Что такое ступенчатая регрессия?
Регрессионный анализ является широко используемым статистическим подходом, целью которого является выявление взаимосвязей между переменными. Идея заключается в объединении соответствующих данных для принятия более обоснованных решений и является обычной практикой в мире инвестирования. Пошаговая регрессия - это пошаговое итеративное построение регрессионной модели, которое включает автоматический выбор независимых переменных. Доступность пакетов статистического программного обеспечения делает возможной ступенчатую регрессию даже в моделях с сотнями переменных.
Типы ступенчатой регрессии
Основная цель ступенчатой регрессии состоит в том, чтобы с помощью серии тестов (F-тесты, t-тесты) найти набор независимых переменных, которые значительно влияют на зависимую переменную. Это делается с помощью компьютеров посредством итерации, которая представляет собой процесс получения результатов или решений путем повторяющихся циклов или циклов анализа. Автоматическое проведение тестов с помощью статистических пакетов программного обеспечения позволяет сэкономить время для человека.
Ключевые вынос
- Регрессионный анализ - это статистический подход, который стремится понять и измерить отношения между независимыми и зависимыми переменными. Пошаговая регрессия - это метод, который проверяет статистическую значимость каждой независимой переменной в модели. Подход прямого выбора добавляет переменную, а затем проверяет статистическую значимость. Метод обратного исключения начинается с модели, загруженной многими переменными, а затем удаляет одну переменную для проверки ее важности по отношению к общим результатам.
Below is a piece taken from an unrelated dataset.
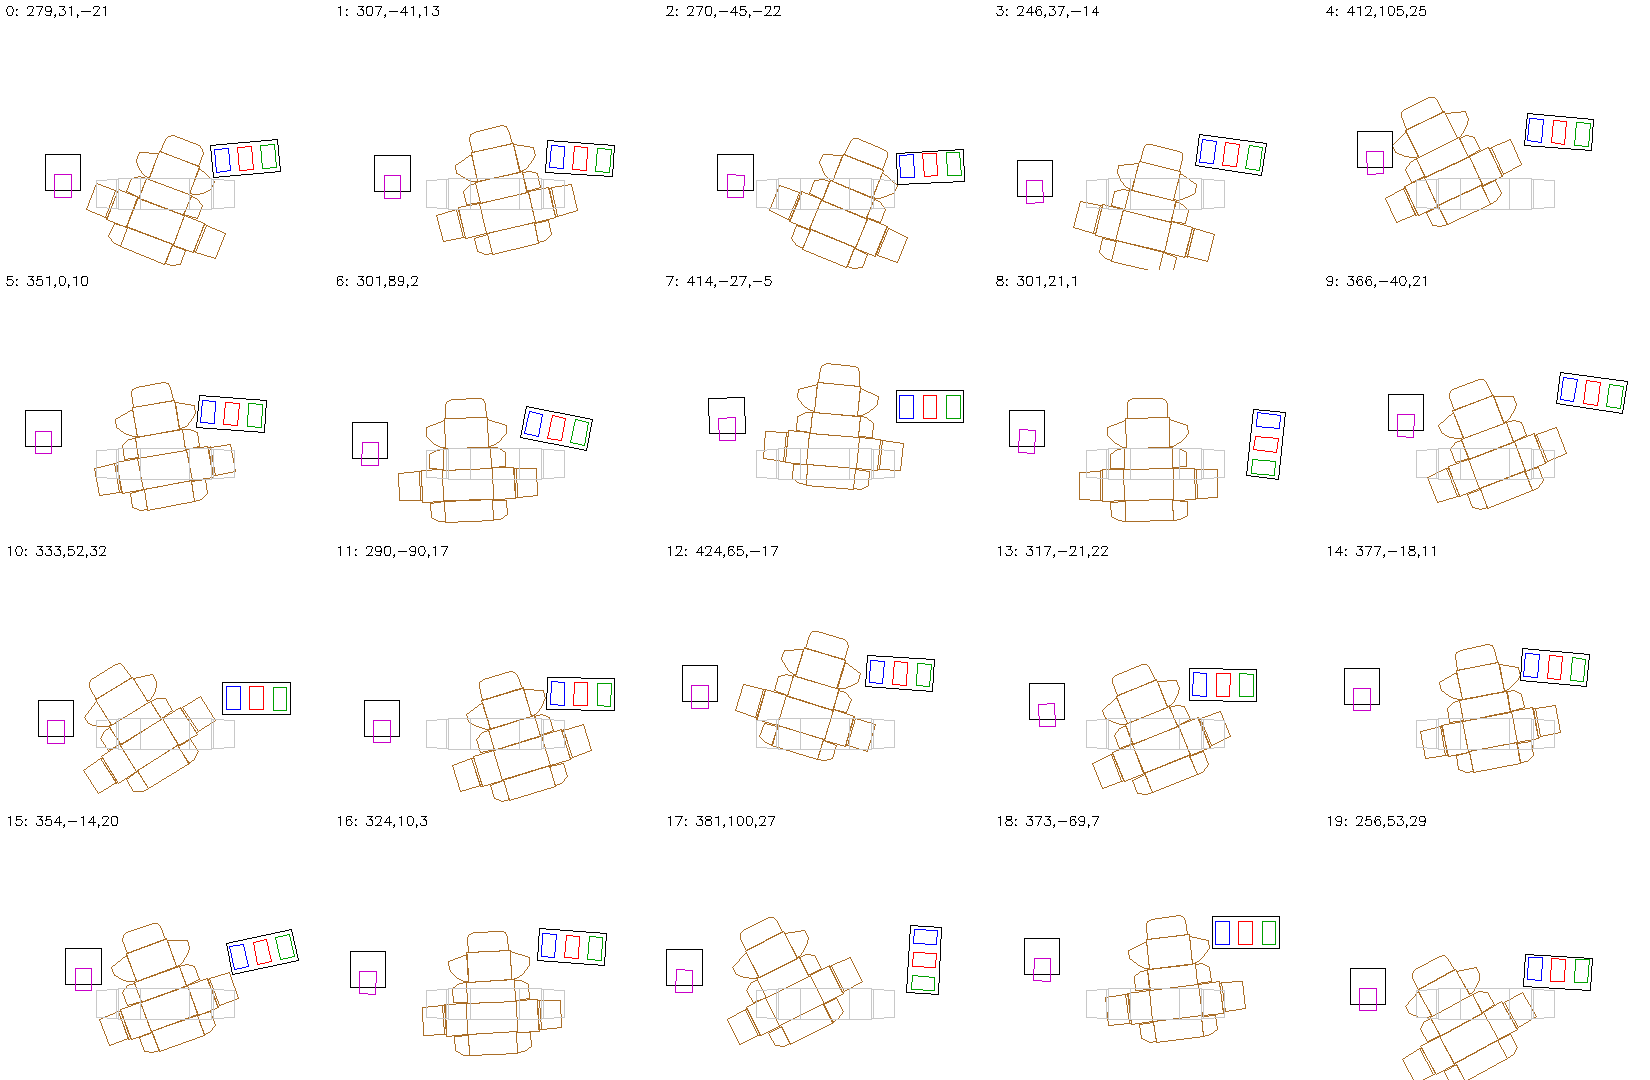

Пошаговая регрессия имеет много критиков, поскольку именно такой подход позволяет вписать данные в модель для достижения желаемого результата.
Пошаговая регрессия может быть достигнута либо путем опробования одной независимой переменной за раз и включения ее в модель регрессии, если она статистически значима, либо путем включения всех потенциальных независимых переменных в модель и исключения тех, которые не являются статистически значимыми. Некоторые используют комбинацию обоих методов, и поэтому существует три подхода к ступенчатой регрессии:
- Прямой выбор начинается с отсутствия переменных в модели, проверяет каждую переменную по мере ее добавления в модель, затем сохраняет те из них, которые считаются наиболее статистически значимыми, - повторяя процесс до тех пор, пока результаты не станут оптимальными. Исключение из обратной последовательности начинается с набора независимых переменных, удаляя по одному, затем проверяя, является ли удаленная переменная статистически значимой. Двунаправленное исключение - это комбинация первых двух методов, которая проверяет, какие переменные должны быть включены или исключены.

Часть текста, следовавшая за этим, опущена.